Now she's back to pretty normal behavior most of the time although I think she sometimes takes advantage of me being occupied with the baby. We've tried hard to give her as much one-on-one time with each parent as possible and have kept to her normal daily routine. Also praising every well-behaved action! And we've tried to keep behavioral expectations and consequences the same as before baby and still consistently enforced. Sounds like you're trying all the normal stuff, not much more you can do except to continue giving her as much attention as possible (exhausting as that is) and being clear on expectations. You're right that it will pass, it has to!

One thing that has worked for us in the past is reward chart type things, ie if you take a nap (or stay quietly in your bed, or don't hit all day, or whatever), you get a little prize, or a sticker on a chart that leads to a prize. Sometimes it feels like bribery but when I'm desperate I just don't care, and it does give the child the choice to do or not do the desired behavior.
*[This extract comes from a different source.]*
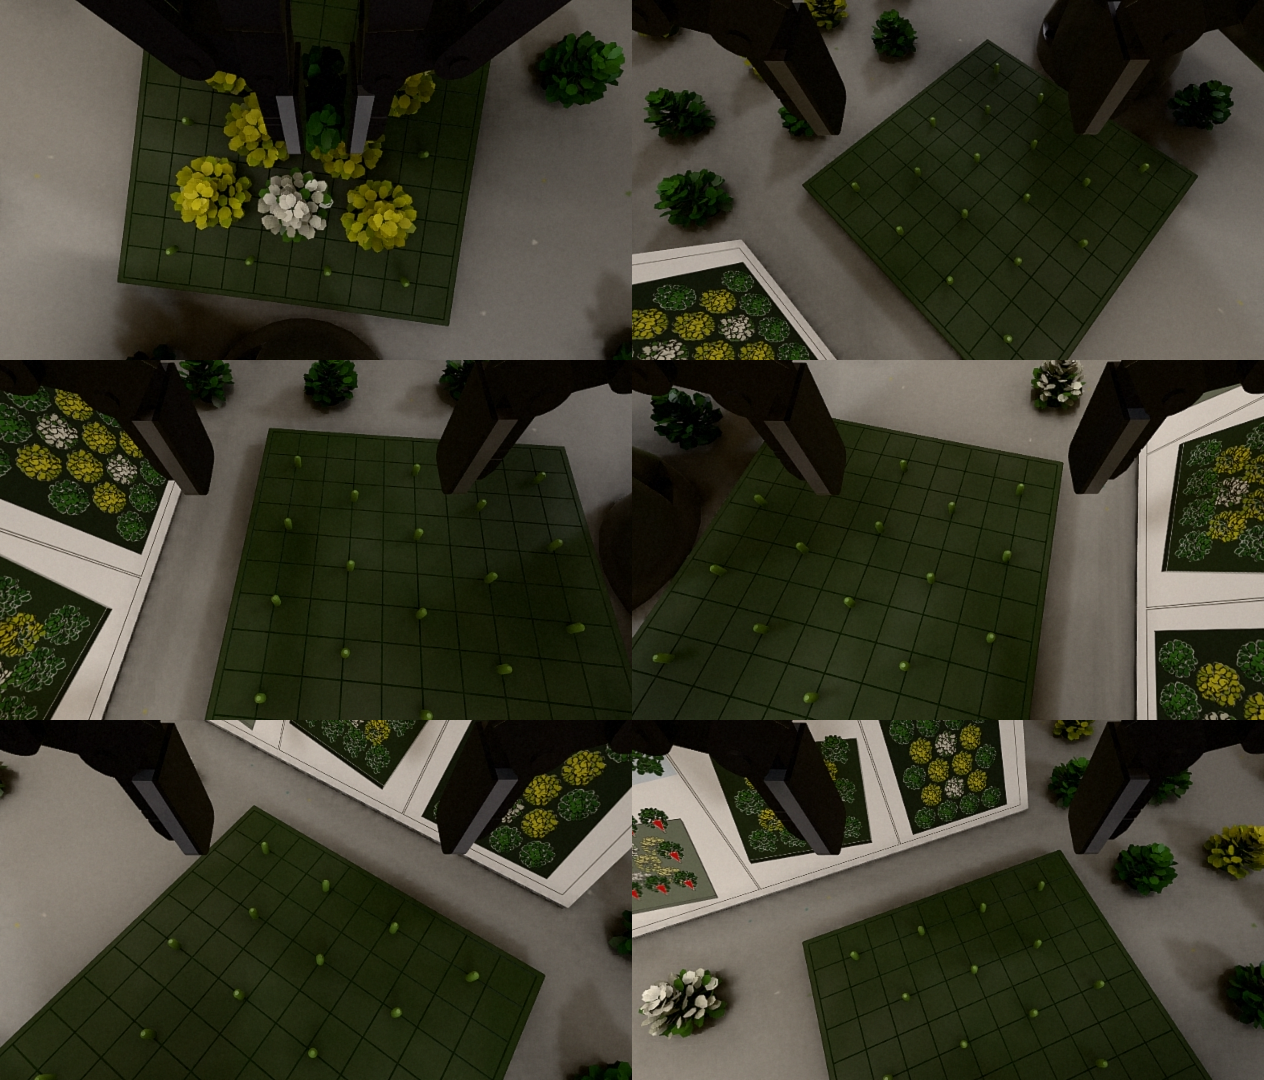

Good luck to you, congratulations on the new baby, and I hope you're getting some sleep!

Yes, very timely post! We are heading into week 10 with new baby and our almost 3 year old son and it sounds like we're living the same life! The first month was definitely the worst--HUGE tantrums, lots of hitting, TONS of screaming, refusing to go to bed, etc. It was pretty shocking, we were definitely not prepared... There were plenty of days that my husband came home from work to a pretty grim household, and one day I even called him to come home early because I was so beside myself.

The last 3-4 weeks have been dramatically better, we've hit our stride and it's going pretty well. Going back to school definitely helped--Anders was happy to go back to his old rhythm, play with friends, etc. and his teacher says he's having his best days there yet--a huge change from the days he was there right after the baby came. Bedtime is completely back to normal after weeks of him not going to bed before 9, sometimes even 10 at night. It's easier said than done, but we've mostly ignored the negative behaviors (tantrums and screaming) and insisted that he use words to tell us what he needs and how he feels...I've given myself a few time outs just to avoid getting caught up in the negative energy and stay on top of the situation.

In the first couple of weeks I felt like I'd ruined him by having another baby, but I dont feel that way anymore--he's doing great. Hang in there, I think you'll find that things will get better with a little time and patience.

The one thing that I've noticed (with help from other mamas) is that the problems with the oldest tend to correspond sometimes with a particular developmental stage of the younger. Our older son did really great in so many ways when his brother was born, but when his brother started walking, holy moly did he lose it. Frequent, scary, and completely bewildering meltdowns. We realized that by having a more mobile brother, our older son lost some major control.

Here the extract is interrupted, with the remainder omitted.